The Influence of Depositional Environment on Reservoir Quality of the Macedon Member, Exmouth Sub basin, Western Australia
Honours Degree 2002
University of Adelaide
The Berriasian Macedon Member of the Lower Barrow Group forms a key reservoir in the Exmouth Sub-basin. Recent discoveries such as Macedon/Pyrenees, Enfield and Laverda have all intersected the Macedon Member. Hence the Macedon Member is a highly prospective play in the Exmouth Sub-basin.
Plotting porosity and permeability trends with respect to facies shows that subtle changes in facies type and lithology have a significant effect on porosity and permeability. Generally sand rich facies such as vertically amalgamating basin floor lobes, upper shoreface and channel facies display the highest porosities and permeabilities and form the best reservoirs in the Macedon Member. The clay and mud-rich shelf mud facies exhibits the lowest porosity and permeability and forms an ideal intra-formational seal.

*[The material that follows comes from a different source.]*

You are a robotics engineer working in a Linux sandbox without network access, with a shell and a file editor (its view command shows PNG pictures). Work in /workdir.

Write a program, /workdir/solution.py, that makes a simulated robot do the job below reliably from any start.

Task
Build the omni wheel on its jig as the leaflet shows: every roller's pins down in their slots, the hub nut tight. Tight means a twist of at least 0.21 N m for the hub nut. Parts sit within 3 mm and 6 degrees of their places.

Statistical analysis of porosity and permeability data shows that the basin floor lobe facies forms the best reservoirs, with mean porosity of 27.5% and mean permeability of approximately 2000 mD. Unconfined channels also form good reservoirs with mean porosity of 26% and permeability of approximately 1000 mD, followed by the upper shoreface facies, matrix supported mass flows and channels within incised canyons.

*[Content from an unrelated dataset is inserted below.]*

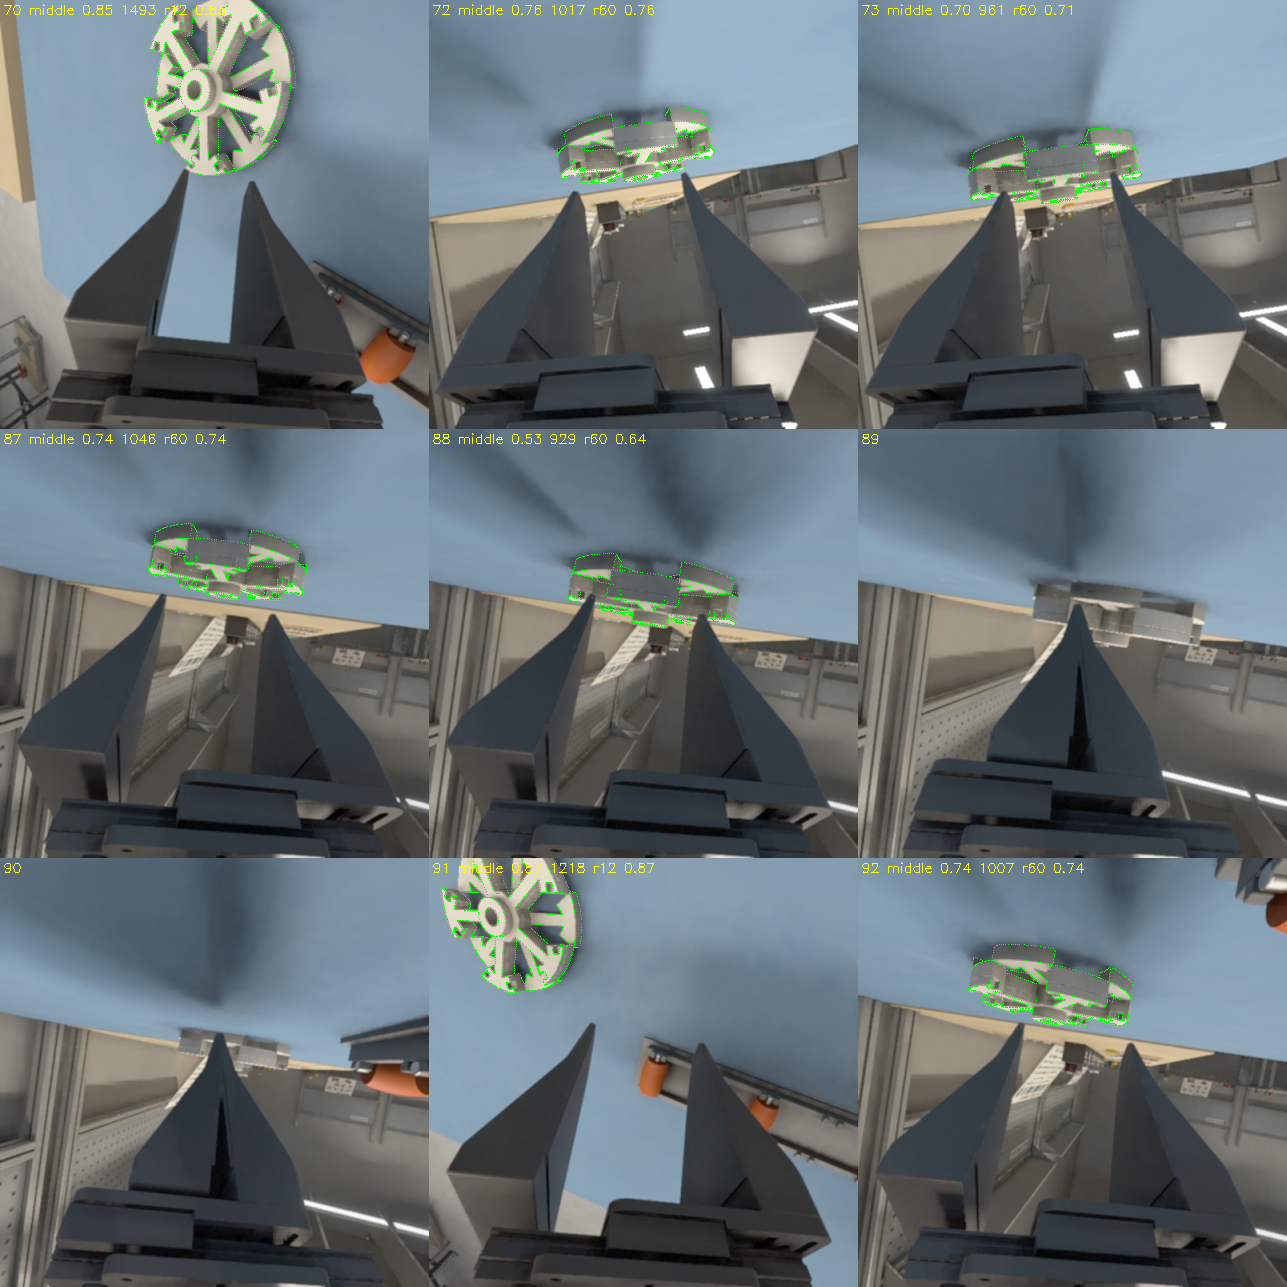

Where the relationship between porosity and permeability for a single facies is similar for different wells, it is possible to estimate reservoir quality from seismic data where individual facies have been identified. The upper shoreface facies of Enfield-1 and Enfield-2 can be seen in seismic data, and the similarity between porosity and permeability trends suggests that another well intersecting this facies would have similar porosity and permeability. The basin floor lobe facies intersected in Batavus-1, Macedon 3 and Macedon-4 also have similar porosities and permeabilities. Hence where a basin floor lobe is identified in seismic data, an estimate of reservoir quality could be gained from the porosity versus permeability trend. In general facies that are characterized by homogeneous sands show correlation between porosity and permeability trends for different wells, where sediment is inhomogeneous, such as with mass flows, porosity and permeability varies depending on percentage of shale clasts. In this case porosity and permeability is different for each individual flow. The use of porosity and permeability relationships if combined with other reservoir quality estimation techniques has potential in minimizing risk in exploration.